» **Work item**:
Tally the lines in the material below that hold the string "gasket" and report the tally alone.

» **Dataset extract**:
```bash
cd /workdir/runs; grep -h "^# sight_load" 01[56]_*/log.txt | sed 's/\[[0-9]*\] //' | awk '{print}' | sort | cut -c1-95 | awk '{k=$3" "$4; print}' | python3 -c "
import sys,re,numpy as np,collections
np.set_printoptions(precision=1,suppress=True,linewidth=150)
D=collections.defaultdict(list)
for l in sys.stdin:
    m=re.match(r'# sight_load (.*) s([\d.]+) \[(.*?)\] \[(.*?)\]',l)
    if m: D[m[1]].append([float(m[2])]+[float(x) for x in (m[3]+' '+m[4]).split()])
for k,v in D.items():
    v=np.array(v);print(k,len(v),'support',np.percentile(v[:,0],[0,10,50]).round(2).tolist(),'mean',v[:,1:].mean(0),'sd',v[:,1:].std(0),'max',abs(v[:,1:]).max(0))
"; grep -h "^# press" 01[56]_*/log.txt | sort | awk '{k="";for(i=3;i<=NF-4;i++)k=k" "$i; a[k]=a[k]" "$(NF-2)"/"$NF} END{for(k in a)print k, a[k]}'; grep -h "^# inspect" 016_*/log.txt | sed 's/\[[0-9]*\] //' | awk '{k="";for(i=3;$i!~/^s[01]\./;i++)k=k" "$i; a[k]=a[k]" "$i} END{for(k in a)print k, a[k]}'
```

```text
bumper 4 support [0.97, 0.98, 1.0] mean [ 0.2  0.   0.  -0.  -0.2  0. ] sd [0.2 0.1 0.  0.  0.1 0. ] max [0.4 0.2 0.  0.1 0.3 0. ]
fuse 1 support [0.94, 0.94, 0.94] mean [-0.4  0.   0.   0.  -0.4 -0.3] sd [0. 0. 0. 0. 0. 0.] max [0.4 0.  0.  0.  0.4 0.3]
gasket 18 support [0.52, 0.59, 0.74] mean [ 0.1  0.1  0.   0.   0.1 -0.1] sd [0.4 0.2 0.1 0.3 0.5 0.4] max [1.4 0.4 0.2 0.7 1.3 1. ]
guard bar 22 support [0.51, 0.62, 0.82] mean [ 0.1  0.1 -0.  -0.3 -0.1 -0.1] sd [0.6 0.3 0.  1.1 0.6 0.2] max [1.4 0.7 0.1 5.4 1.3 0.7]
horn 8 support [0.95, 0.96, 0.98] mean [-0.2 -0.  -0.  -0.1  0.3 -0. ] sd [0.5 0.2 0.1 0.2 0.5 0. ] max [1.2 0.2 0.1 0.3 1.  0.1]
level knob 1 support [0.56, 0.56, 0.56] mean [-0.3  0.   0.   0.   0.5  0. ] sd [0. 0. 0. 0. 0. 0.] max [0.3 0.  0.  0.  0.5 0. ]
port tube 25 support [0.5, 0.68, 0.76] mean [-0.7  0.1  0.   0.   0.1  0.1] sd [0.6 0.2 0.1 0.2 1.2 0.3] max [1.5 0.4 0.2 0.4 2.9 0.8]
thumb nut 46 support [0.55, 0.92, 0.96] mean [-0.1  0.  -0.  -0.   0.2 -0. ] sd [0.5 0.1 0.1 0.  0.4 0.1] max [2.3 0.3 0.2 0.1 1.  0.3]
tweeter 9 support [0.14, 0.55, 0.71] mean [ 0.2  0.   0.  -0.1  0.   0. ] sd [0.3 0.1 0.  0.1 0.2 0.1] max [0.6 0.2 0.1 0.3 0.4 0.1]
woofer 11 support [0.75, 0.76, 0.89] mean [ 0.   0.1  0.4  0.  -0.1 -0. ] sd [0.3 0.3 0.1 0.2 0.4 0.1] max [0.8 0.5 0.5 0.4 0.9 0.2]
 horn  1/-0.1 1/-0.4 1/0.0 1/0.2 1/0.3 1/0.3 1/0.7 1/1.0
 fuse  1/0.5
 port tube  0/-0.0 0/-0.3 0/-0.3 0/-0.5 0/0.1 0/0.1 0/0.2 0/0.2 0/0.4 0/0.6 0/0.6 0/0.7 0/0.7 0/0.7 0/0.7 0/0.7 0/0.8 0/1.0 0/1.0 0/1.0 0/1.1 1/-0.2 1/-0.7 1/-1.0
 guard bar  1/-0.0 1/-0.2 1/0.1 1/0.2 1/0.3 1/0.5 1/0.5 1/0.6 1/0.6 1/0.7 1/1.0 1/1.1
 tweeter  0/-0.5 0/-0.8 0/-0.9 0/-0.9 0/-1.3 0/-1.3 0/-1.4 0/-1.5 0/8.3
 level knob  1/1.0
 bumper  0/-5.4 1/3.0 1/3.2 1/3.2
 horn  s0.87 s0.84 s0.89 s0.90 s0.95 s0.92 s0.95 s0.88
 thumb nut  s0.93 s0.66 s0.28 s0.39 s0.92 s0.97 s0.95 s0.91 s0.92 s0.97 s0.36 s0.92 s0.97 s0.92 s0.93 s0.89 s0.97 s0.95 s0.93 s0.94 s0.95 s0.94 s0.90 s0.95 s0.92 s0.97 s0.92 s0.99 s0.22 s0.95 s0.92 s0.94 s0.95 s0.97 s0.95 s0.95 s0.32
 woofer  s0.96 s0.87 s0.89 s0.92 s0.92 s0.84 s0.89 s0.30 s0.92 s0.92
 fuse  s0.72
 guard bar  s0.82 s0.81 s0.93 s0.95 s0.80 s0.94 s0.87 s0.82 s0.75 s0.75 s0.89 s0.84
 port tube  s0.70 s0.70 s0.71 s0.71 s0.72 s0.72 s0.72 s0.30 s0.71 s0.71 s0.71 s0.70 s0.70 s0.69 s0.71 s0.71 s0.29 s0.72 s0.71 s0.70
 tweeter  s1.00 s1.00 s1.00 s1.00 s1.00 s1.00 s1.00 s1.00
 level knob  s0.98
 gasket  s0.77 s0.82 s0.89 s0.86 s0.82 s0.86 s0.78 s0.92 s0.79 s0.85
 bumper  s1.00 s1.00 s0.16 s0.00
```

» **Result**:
2